視線が絡んだ相手は知人ではない。
まったく見知らぬ人。
それでも次の瞬間には思わず口の端をあげてしまうような愛らしい姿。
くりっと大きな目で私の髪を遊ぶ1歳にも満たなそうな赤ちゃんで、私の背後の席に座っている母親に抱かれていた姿が肩から身を乗り出して髪の毛に興味を示したらしい。
私が振り返った気配で気が付いたのか、母親らしき若い女性が慌てて「すみません」と言い小さな手から私の髪を離していく。

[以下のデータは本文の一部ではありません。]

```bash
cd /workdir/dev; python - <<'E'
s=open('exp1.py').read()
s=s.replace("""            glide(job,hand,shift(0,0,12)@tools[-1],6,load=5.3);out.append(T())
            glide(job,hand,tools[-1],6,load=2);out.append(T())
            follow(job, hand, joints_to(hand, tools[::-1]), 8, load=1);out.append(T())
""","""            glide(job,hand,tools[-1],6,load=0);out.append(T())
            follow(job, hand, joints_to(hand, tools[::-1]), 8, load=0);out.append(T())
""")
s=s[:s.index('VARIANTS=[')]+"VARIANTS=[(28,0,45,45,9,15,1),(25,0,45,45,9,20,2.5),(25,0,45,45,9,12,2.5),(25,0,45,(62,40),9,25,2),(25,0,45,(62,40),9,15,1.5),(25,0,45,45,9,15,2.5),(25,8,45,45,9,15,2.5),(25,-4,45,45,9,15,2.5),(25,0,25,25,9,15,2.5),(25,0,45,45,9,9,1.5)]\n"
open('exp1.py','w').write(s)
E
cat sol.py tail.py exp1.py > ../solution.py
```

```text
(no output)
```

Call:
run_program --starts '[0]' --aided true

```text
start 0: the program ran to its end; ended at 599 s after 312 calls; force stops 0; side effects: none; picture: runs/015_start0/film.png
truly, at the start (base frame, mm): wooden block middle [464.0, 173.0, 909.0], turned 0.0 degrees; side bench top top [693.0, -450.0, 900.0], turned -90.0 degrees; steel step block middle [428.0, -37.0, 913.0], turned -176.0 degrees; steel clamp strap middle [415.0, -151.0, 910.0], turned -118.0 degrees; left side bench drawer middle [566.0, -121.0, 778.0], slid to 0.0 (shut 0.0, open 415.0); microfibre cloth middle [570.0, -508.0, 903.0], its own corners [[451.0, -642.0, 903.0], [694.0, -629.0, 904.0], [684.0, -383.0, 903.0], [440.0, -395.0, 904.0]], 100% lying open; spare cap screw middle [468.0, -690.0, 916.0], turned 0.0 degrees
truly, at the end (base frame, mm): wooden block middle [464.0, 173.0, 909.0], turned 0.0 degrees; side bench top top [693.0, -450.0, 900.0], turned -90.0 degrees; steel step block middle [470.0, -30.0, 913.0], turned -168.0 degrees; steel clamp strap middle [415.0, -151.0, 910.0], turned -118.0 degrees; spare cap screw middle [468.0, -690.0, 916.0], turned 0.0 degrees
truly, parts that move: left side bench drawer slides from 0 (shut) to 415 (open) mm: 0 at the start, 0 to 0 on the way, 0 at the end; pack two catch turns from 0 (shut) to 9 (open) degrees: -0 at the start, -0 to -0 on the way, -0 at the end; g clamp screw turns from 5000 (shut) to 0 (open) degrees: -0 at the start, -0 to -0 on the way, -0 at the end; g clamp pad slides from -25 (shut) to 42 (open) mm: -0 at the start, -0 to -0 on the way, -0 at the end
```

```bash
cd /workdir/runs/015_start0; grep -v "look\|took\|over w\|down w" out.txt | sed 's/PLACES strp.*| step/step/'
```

それに小さく「いえ、」と返すと再度大きな目を見つめてから視線を前に戻していった。
直後、
絡んだのは含みありの嫌味なグリーンアイの微笑み。
『げっ』と思わず心でつぶやいてしまった程。
今の過程を頬杖つきながら静かに眺めていたらしい彼が視線が絡んだ瞬間ににっこりと微笑んで、あえてそれを無視してコーヒーを口に運ぶと今度は小さく笑い声が響く。
それにムッとしつつも反論したら負けな気がして口を閉ざした。
もちろん・・・・彼が逃がすはずもなく。
「さすがの千麻ちゃんも赤ちゃんには柔和なんだぁ。いいなぁ、俺にもあんな風に表情柔らかくいてくれればいいのに」
「・・・・・大丈夫です。いつでも同じように感じてます」
「えっ、愛らしいとか思ってくれてるの?」
「私にはいつでもその背中にランドセルが・・・」
「・・・・・小学生並の精神年齢だとでも?」
「ああ、さすがにそれは失礼でしたね」
「うん、酷いよ」
「小学生に・・・・」
「・・・・・・うん、もうさ、少年の心だっていい風に解釈しとく」
「はい、その方があなたには幸せかと」
精神レベルが低すぎると嫌味で返せば苦笑いで彼が誤魔化しカップを口に運んですぐに離した。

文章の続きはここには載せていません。